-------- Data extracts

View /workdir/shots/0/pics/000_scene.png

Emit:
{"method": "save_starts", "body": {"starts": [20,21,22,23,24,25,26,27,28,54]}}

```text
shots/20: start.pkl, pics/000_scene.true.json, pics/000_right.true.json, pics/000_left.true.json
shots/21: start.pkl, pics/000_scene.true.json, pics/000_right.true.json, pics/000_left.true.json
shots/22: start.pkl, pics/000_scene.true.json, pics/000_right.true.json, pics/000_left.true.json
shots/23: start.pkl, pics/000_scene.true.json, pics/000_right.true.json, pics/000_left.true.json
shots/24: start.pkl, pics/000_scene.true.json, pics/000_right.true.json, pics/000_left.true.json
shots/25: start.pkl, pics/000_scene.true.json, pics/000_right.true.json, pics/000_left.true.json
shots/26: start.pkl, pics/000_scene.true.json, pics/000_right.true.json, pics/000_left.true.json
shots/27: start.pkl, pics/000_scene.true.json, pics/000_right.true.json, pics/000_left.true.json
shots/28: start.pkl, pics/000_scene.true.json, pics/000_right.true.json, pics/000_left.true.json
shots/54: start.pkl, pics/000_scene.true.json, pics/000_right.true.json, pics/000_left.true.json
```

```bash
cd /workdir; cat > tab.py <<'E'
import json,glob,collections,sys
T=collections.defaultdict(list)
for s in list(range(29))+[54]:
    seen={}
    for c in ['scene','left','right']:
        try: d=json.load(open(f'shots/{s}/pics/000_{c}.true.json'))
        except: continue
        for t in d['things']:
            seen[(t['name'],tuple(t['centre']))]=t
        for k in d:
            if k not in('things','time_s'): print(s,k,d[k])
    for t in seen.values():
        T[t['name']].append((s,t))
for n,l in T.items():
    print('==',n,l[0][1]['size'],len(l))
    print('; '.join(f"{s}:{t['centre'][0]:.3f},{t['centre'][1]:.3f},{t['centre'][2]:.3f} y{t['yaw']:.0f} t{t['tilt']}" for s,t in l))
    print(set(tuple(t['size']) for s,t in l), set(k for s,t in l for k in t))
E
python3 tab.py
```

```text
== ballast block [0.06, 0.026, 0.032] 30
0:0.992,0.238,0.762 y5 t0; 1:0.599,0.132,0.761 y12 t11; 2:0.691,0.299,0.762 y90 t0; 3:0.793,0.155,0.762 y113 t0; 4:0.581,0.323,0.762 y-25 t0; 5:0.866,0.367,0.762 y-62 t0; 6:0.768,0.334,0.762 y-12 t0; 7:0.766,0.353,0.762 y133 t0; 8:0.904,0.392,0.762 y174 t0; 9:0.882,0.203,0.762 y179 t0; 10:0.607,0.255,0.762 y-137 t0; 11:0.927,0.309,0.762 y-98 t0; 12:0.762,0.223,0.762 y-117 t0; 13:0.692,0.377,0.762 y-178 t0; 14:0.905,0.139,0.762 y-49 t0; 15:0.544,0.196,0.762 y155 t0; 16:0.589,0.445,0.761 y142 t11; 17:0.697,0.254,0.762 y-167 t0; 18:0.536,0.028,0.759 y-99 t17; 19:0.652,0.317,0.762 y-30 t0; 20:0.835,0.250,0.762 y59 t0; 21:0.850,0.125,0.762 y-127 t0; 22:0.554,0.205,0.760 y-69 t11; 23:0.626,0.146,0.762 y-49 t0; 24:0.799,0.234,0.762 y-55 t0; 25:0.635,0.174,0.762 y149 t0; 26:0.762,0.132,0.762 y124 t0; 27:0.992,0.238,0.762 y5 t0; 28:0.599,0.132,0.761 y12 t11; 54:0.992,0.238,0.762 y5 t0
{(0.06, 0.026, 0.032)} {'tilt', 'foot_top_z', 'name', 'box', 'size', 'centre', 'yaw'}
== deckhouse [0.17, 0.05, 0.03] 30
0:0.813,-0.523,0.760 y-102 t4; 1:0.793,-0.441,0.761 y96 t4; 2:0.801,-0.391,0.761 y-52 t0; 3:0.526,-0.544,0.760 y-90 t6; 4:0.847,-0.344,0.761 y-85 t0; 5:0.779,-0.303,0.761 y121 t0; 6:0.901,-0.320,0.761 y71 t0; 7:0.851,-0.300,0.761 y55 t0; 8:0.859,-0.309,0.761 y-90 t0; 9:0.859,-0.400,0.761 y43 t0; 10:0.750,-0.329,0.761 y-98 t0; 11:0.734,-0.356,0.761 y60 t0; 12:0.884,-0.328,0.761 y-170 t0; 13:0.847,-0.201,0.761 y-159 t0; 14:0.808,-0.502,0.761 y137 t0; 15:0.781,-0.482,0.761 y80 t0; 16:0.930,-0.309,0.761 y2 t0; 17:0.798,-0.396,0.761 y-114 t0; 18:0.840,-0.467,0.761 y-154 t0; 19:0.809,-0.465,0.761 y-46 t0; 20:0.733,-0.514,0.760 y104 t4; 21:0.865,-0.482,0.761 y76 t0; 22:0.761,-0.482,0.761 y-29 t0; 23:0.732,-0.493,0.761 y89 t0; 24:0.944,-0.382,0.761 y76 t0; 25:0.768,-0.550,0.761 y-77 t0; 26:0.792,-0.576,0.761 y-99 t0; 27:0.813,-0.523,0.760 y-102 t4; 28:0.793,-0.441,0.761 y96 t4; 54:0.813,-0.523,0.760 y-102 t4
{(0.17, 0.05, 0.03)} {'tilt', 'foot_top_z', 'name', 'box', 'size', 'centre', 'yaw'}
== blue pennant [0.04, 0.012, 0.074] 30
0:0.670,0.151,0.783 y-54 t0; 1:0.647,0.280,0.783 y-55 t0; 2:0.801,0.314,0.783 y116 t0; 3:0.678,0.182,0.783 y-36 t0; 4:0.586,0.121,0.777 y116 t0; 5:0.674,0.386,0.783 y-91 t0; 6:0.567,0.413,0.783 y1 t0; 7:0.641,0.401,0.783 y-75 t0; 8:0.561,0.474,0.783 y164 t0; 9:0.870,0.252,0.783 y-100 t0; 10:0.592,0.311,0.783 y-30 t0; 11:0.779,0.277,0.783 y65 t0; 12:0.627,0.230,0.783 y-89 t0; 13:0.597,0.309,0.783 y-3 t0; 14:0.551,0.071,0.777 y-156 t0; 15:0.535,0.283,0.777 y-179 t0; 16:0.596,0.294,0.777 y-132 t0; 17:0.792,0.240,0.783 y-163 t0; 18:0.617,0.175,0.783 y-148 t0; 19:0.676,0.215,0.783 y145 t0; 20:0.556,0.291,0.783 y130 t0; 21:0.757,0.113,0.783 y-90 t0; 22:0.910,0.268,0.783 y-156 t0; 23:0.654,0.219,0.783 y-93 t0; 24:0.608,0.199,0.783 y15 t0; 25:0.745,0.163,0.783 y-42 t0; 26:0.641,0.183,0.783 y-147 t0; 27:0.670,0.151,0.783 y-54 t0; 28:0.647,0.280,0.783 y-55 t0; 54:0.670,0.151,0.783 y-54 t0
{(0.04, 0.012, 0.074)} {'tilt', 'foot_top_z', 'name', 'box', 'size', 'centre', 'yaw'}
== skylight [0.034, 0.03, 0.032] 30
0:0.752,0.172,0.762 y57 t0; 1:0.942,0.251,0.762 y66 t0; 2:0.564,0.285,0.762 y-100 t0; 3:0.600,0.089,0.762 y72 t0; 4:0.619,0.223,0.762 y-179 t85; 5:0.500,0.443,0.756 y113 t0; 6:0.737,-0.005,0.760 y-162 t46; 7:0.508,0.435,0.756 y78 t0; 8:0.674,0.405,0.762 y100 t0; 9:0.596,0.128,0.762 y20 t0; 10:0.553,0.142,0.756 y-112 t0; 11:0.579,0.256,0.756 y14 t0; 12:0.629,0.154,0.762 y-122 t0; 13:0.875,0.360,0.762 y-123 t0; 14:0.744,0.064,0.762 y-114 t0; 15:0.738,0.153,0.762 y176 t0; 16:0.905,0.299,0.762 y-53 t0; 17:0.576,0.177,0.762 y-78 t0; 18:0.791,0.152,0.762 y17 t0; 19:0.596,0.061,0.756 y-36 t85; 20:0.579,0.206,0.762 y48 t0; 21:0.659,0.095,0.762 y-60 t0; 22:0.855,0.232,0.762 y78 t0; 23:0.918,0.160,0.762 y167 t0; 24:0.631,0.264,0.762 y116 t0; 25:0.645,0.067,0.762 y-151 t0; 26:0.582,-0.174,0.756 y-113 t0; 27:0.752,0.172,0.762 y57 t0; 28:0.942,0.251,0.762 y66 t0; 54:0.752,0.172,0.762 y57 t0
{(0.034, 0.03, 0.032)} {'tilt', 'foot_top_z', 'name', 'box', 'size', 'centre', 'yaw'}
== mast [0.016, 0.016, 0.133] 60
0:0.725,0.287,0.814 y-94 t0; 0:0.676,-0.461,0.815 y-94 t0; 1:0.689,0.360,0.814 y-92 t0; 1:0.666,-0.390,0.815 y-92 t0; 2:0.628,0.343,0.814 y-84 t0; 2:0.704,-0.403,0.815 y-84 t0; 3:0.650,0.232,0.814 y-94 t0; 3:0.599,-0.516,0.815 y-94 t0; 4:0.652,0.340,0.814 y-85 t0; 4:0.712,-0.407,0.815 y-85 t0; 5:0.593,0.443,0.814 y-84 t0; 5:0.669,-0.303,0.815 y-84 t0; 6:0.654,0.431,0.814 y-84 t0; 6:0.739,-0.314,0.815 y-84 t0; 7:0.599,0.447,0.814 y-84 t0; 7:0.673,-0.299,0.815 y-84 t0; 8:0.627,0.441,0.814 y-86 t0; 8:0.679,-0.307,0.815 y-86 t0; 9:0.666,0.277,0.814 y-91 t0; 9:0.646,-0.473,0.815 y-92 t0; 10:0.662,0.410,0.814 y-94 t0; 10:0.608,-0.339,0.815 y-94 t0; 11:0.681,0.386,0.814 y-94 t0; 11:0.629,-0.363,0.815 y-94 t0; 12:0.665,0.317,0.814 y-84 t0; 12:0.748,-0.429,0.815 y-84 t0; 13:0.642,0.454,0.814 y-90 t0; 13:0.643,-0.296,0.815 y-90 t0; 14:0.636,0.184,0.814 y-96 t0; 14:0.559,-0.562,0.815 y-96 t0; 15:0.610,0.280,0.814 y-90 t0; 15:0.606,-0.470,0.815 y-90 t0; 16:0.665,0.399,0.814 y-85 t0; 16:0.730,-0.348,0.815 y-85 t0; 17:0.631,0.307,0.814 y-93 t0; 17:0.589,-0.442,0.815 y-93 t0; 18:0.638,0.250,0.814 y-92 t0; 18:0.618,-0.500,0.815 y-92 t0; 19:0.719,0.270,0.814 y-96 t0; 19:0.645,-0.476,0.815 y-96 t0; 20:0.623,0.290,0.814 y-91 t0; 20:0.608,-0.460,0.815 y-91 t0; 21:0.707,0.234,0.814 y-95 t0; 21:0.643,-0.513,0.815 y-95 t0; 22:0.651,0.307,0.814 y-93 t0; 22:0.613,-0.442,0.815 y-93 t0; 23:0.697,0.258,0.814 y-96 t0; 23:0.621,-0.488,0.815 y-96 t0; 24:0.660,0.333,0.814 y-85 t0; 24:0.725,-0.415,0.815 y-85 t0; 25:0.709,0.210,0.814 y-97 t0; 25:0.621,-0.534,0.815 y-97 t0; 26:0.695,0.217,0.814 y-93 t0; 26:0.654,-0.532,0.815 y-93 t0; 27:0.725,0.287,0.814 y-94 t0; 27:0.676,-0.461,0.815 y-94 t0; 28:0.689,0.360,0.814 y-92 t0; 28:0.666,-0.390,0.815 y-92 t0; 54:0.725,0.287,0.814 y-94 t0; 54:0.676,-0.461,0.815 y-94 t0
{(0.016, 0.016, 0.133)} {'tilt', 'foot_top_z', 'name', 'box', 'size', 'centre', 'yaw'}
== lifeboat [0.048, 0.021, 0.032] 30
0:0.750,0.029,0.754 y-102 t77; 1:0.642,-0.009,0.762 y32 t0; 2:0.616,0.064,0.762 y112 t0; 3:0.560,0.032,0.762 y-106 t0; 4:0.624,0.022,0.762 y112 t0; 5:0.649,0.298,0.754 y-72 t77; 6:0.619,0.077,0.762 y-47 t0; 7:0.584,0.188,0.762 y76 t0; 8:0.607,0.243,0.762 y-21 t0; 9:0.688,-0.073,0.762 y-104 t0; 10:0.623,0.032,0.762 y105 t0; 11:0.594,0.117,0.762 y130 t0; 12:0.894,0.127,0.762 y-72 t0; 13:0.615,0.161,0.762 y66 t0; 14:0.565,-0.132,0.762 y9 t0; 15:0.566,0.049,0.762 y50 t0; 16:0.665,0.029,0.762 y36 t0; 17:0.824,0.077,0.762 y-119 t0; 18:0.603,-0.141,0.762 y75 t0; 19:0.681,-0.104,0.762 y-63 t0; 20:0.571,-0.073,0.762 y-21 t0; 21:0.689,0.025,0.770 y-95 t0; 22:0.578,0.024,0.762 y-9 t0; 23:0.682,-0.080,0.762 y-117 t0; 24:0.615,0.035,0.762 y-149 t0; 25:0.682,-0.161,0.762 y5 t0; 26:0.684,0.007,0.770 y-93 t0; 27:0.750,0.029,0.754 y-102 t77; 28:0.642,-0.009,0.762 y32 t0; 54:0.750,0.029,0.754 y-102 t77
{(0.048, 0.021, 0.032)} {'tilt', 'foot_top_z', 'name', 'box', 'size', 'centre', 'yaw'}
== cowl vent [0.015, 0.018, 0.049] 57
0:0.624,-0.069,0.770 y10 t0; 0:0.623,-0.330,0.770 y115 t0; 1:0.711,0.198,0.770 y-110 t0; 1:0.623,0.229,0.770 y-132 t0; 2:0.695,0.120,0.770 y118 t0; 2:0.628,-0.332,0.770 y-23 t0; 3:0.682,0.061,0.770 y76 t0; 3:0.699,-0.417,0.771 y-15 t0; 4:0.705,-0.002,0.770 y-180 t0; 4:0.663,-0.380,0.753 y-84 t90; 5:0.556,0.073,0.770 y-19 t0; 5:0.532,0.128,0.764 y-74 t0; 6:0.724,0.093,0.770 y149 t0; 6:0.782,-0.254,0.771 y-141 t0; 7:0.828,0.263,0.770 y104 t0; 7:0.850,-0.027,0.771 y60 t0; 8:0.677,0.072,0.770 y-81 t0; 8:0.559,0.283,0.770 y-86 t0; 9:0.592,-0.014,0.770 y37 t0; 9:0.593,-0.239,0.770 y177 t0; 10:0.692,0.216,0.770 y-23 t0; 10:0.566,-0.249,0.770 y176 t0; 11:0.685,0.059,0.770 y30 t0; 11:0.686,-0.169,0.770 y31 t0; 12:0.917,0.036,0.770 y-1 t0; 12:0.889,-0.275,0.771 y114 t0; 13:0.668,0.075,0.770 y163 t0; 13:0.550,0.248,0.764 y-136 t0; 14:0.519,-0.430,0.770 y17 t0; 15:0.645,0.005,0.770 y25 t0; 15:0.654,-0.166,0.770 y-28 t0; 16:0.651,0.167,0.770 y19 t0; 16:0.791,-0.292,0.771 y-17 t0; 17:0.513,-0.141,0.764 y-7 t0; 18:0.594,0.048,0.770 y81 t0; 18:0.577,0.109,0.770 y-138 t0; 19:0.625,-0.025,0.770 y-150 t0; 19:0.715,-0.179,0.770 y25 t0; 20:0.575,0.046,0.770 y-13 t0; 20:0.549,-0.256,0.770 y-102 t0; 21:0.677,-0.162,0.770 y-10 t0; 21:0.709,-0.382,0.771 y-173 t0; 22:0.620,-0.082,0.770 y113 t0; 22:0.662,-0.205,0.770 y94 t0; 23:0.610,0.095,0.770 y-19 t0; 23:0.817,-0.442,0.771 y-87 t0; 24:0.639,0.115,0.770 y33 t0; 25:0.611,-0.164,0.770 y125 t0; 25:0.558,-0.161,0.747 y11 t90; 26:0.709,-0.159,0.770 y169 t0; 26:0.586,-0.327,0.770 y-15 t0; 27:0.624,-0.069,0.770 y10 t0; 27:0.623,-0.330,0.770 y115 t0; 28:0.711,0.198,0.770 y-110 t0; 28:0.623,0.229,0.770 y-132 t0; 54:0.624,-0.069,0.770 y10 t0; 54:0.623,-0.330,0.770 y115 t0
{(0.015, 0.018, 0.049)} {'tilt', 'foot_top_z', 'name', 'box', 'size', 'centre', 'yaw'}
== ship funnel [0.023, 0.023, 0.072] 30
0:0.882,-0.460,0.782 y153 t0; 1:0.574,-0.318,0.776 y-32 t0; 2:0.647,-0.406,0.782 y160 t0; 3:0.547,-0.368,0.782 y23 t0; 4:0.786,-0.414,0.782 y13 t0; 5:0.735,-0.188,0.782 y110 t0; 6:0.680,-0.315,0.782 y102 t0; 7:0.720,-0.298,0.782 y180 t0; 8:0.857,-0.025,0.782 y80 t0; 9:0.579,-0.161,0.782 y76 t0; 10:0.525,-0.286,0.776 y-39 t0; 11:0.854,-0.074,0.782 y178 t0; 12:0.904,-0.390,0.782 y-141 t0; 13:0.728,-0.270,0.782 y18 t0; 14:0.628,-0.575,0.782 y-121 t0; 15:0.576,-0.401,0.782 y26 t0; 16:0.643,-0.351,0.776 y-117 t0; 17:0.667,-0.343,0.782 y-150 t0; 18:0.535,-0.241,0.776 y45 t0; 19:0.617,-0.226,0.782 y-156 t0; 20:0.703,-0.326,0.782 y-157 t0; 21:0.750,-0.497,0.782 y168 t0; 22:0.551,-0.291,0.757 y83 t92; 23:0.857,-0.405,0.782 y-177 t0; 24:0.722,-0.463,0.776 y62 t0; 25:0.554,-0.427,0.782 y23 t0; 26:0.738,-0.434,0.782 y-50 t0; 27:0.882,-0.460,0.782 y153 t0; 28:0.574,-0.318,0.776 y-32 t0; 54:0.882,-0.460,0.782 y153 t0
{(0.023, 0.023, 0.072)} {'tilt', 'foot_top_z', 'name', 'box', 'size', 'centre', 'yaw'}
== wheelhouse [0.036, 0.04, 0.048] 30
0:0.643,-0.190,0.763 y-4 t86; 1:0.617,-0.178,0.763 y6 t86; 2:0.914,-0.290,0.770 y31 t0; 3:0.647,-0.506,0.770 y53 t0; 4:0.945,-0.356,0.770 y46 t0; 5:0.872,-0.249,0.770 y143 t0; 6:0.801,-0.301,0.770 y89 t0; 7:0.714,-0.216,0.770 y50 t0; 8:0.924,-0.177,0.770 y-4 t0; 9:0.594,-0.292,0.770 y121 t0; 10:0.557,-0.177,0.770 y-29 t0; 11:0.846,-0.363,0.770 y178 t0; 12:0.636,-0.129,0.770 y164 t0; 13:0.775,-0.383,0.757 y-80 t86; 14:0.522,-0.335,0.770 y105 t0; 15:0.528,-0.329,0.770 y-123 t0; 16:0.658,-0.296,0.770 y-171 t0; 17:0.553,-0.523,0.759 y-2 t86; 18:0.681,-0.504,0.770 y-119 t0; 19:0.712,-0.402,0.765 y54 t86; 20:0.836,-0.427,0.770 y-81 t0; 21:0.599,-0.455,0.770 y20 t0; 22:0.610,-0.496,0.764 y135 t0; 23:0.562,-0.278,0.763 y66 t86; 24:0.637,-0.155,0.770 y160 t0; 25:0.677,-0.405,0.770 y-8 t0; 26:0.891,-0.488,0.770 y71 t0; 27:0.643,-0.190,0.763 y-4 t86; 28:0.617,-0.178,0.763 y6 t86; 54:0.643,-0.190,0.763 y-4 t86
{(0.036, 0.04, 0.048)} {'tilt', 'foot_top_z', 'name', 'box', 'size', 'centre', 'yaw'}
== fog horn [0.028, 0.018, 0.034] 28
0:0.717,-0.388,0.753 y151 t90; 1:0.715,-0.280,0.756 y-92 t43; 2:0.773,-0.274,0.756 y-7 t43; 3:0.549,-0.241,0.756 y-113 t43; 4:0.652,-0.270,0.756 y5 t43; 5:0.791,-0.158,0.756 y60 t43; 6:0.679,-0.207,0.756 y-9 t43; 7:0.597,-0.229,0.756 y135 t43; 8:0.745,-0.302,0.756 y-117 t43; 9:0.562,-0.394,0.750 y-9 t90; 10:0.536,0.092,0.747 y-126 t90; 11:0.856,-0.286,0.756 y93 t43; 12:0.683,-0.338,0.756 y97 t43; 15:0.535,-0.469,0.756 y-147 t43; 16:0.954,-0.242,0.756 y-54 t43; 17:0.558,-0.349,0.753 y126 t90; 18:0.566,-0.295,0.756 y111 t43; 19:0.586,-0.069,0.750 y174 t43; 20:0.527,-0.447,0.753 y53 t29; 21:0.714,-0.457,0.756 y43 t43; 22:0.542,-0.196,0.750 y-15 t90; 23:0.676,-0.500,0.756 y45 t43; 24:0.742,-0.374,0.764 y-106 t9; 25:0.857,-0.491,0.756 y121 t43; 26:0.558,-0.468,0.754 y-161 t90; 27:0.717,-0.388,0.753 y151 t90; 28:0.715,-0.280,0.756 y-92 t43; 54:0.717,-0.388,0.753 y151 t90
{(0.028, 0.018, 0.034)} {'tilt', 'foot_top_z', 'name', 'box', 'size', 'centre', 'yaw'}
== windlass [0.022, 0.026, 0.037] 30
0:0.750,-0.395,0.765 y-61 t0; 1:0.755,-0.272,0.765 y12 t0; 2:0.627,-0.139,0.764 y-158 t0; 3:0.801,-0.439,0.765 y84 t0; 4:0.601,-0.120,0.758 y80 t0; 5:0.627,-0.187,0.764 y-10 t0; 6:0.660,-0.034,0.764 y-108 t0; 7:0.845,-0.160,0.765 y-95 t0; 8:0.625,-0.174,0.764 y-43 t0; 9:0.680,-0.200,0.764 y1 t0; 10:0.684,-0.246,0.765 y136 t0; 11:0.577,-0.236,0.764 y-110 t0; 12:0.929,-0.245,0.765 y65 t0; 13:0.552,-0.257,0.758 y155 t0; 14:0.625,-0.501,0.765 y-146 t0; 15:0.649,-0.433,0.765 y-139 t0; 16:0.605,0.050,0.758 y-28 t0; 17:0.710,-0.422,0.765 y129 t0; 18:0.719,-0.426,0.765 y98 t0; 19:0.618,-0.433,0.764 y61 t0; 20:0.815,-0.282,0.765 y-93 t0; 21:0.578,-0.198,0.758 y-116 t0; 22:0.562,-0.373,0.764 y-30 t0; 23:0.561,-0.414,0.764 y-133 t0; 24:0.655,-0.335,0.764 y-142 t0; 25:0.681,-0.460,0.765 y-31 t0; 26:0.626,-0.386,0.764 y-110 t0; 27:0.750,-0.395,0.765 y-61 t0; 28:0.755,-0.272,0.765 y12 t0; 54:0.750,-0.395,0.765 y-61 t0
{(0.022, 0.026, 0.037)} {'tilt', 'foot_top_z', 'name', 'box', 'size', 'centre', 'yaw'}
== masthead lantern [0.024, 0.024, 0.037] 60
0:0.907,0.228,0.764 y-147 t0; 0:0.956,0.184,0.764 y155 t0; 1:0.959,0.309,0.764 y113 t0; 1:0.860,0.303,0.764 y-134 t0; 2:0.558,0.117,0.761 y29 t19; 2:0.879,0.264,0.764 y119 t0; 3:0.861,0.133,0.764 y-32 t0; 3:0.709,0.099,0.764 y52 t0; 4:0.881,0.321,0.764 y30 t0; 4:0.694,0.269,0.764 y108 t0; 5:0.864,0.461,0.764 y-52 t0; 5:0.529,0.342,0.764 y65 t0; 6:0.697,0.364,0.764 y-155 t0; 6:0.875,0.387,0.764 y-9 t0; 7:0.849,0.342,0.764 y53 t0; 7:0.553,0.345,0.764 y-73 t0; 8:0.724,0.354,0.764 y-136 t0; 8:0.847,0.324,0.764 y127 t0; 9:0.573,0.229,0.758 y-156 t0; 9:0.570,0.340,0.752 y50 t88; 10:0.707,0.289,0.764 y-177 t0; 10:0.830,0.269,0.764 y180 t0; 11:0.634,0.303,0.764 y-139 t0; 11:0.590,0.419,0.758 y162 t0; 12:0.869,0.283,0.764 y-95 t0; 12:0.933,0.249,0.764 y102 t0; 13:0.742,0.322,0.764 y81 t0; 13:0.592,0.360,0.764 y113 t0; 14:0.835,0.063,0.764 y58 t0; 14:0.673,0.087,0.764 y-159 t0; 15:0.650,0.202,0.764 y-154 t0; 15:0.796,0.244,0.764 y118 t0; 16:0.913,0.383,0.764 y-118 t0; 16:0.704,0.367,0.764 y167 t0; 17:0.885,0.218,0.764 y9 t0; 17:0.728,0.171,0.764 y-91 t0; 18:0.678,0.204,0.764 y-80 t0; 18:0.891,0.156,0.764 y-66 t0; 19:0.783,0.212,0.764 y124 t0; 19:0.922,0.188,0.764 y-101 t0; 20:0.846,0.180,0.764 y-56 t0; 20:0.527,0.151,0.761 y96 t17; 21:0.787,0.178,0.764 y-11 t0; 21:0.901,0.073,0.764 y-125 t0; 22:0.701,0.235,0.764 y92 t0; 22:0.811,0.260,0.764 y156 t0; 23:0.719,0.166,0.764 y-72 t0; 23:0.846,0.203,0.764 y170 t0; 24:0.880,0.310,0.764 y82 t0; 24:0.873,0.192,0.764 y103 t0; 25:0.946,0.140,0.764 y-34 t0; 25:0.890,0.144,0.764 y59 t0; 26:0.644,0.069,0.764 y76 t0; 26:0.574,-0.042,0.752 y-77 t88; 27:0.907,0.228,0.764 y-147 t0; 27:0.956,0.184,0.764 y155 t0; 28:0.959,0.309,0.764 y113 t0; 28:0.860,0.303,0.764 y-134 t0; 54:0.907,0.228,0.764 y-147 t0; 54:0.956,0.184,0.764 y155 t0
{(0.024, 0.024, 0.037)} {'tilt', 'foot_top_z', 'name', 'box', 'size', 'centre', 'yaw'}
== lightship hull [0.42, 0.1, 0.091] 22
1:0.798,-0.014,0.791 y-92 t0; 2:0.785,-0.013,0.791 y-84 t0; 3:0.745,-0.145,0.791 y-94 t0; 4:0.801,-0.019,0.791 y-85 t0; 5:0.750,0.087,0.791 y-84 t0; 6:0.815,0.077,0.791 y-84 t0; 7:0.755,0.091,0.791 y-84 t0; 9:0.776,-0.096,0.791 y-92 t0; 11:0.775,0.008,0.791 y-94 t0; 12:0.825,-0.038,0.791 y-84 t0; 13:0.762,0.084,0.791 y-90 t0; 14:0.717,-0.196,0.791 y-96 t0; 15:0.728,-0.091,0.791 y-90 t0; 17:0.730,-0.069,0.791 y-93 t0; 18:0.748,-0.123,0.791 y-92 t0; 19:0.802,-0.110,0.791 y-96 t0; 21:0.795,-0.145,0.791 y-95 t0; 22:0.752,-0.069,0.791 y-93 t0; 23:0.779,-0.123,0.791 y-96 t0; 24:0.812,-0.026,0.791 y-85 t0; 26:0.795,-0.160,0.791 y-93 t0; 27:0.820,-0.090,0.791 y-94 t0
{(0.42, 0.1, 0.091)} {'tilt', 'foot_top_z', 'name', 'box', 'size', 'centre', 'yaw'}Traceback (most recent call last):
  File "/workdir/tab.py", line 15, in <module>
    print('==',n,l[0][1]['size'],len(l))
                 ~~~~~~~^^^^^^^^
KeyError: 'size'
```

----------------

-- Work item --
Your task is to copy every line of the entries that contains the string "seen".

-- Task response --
    seen={}
            seen[(t['name'],tuple(t['centre']))]=t
    for t in seen.values():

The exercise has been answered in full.